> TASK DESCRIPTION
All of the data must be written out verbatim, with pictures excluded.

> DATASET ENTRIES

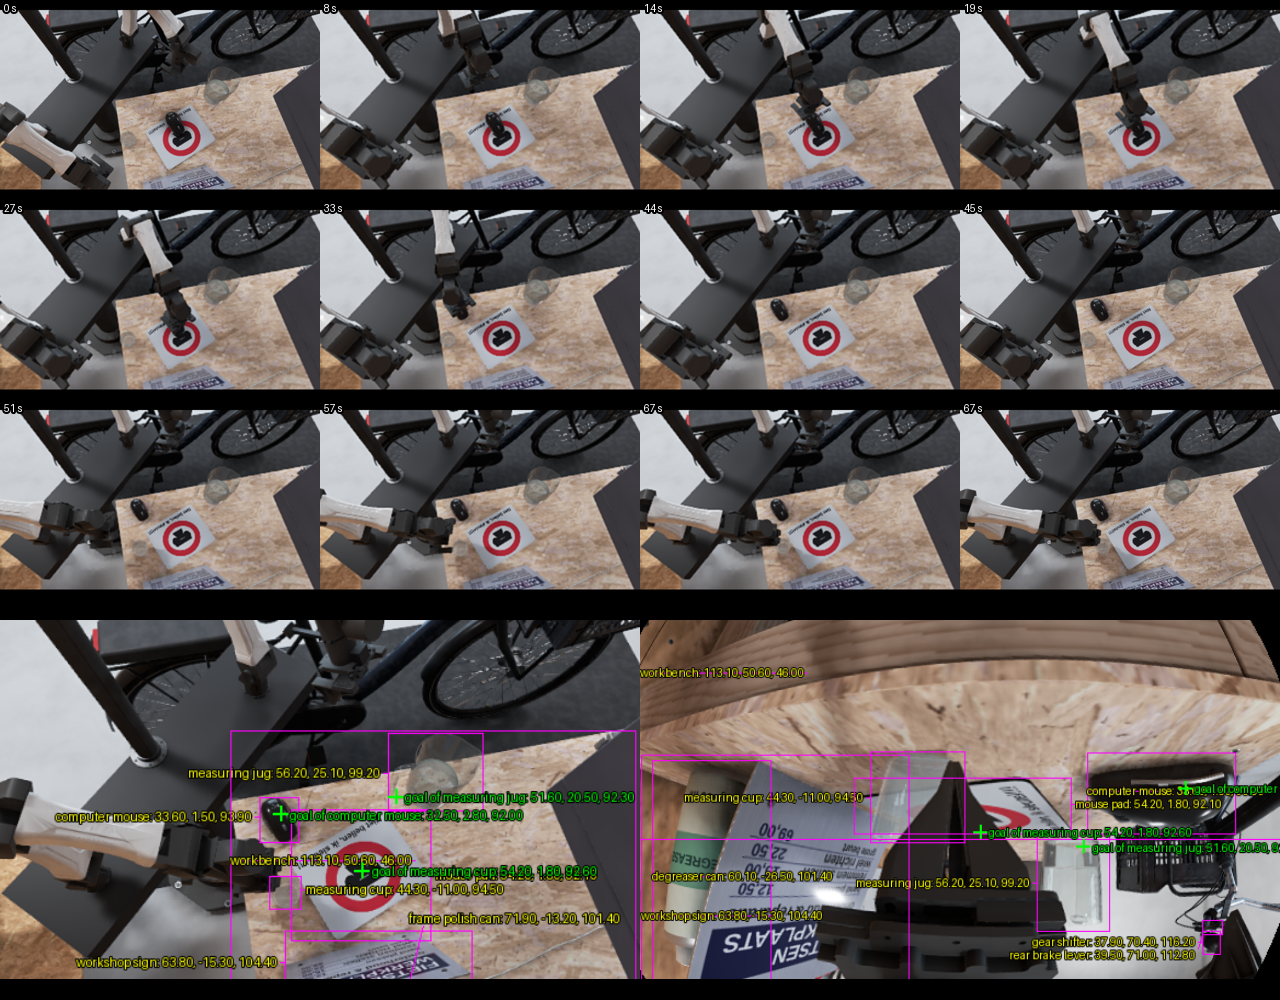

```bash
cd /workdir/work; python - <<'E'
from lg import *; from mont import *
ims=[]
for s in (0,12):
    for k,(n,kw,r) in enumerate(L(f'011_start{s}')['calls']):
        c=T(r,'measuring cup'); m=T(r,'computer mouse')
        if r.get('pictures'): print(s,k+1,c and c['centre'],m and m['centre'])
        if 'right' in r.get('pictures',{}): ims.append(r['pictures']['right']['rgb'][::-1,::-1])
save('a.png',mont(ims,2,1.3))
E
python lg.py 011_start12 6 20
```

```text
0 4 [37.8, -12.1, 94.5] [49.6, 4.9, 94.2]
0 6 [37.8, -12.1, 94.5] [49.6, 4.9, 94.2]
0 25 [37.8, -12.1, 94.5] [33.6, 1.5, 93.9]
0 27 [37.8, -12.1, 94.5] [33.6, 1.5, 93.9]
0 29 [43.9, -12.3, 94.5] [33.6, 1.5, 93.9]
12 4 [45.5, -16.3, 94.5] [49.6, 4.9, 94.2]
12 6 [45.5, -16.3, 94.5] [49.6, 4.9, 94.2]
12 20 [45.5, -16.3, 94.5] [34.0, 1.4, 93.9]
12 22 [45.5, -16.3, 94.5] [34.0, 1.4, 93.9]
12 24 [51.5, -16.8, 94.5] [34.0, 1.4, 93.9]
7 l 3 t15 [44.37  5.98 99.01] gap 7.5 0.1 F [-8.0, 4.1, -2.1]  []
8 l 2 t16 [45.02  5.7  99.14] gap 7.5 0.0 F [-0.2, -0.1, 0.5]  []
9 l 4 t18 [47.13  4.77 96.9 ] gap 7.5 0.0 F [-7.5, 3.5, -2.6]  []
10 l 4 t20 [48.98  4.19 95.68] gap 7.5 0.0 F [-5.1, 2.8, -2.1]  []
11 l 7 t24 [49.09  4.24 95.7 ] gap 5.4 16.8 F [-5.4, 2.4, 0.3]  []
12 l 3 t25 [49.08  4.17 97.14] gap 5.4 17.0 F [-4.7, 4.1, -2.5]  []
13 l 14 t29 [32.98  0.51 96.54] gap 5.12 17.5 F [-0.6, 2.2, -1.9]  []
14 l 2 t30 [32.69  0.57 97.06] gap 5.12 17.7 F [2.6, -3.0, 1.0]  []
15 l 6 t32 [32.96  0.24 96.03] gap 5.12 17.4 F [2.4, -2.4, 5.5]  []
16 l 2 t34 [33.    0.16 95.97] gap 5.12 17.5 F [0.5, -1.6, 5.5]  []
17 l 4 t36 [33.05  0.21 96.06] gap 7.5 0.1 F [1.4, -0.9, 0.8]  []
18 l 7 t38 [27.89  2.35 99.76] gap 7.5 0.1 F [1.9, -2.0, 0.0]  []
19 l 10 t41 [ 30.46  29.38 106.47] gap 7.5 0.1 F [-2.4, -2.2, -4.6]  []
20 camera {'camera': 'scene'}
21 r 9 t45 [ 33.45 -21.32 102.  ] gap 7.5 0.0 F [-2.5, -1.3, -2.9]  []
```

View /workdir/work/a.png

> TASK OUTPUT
```bash
cd /workdir/work; python - <<'E'
from lg import *; from mont import *
ims=[]
for s in (0,12):
    for k,(n,kw,r) in enumerate(L(f'011_start{s}')['calls']):
        c=T(r,'measuring cup'); m=T(r,'computer mouse')
        if r.get('pictures'): print(s,k+1,c and c['centre'],m and m['centre'])
        if 'right' in r.get('pictures',{}): ims.append(r['pictures']['right']['rgb'][::-1,::-1])
save('a.png',mont(ims,2,1.3))
E
python lg.py 011_start12 6 20
```

```text
0 4 [37.8, -12.1, 94.5] [49.6, 4.9, 94.2]
0 6 [37.8, -12.1, 94.5] [49.6, 4.9, 94.2]
0 25 [37.8, -12.1, 94.5] [33.6, 1.5, 93.9]
0 27 [37.8, -12.1, 94.5] [33.6, 1.5, 93.9]
0 29 [43.9, -12.3, 94.5] [33.6, 1.5, 93.9]
12 4 [45.5, -16.3, 94.5] [49.6, 4.9, 94.2]
12 6 [45.5, -16.3, 94.5] [49.6, 4.9, 94.2]
12 20 [45.5, -16.3, 94.5] [34.0, 1.4, 93.9]
12 22 [45.5, -16.3, 94.5] [34.0, 1.4, 93.9]
12 24 [51.5, -16.8, 94.5] [34.0, 1.4, 93.9]
7 l 3 t15 [44.37  5.98 99.01] gap 7.5 0.1 F [-8.0, 4.1, -2.1]  []
8 l 2 t16 [45.02  5.7  99.14] gap 7.5 0.0 F [-0.2, -0.1, 0.5]  []
9 l 4 t18 [47.13  4.77 96.9 ] gap 7.5 0.0 F [-7.5, 3.5, -2.6]  []
10 l 4 t20 [48.98  4.19 95.68] gap 7.5 0.0 F [-5.1, 2.8, -2.1]  []
11 l 7 t24 [49.09  4.24 95.7 ] gap 5.4 16.8 F [-5.4, 2.4, 0.3]  []
12 l 3 t25 [49.08  4.17 97.14] gap 5.4 17.0 F [-4.7, 4.1, -2.5]  []
13 l 14 t29 [32.98  0.51 96.54] gap 5.12 17.5 F [-0.6, 2.2, -1.9]  []
14 l 2 t30 [32.69  0.57 97.06] gap 5.12 17.7 F [2.6, -3.0, 1.0]  []
15 l 6 t32 [32.96  0.24 96.03] gap 5.12 17.4 F [2.4, -2.4, 5.5]  []
16 l 2 t34 [33.    0.16 95.97] gap 5.12 17.5 F [0.5, -1.6, 5.5]  []
17 l 4 t36 [33.05  0.21 96.06] gap 7.5 0.1 F [1.4, -0.9, 0.8]  []
18 l 7 t38 [27.89  2.35 99.76] gap 7.5 0.1 F [1.9, -2.0, 0.0]  []
19 l 10 t41 [ 30.46  29.38 106.47] gap 7.5 0.1 F [-2.4, -2.2, -4.6]  []
20 camera {'camera': 'scene'}
21 r 9 t45 [ 33.45 -21.32 102.  ] gap 7.5 0.0 F [-2.5, -1.3, -2.9]  []
```

View /workdir/work/a.png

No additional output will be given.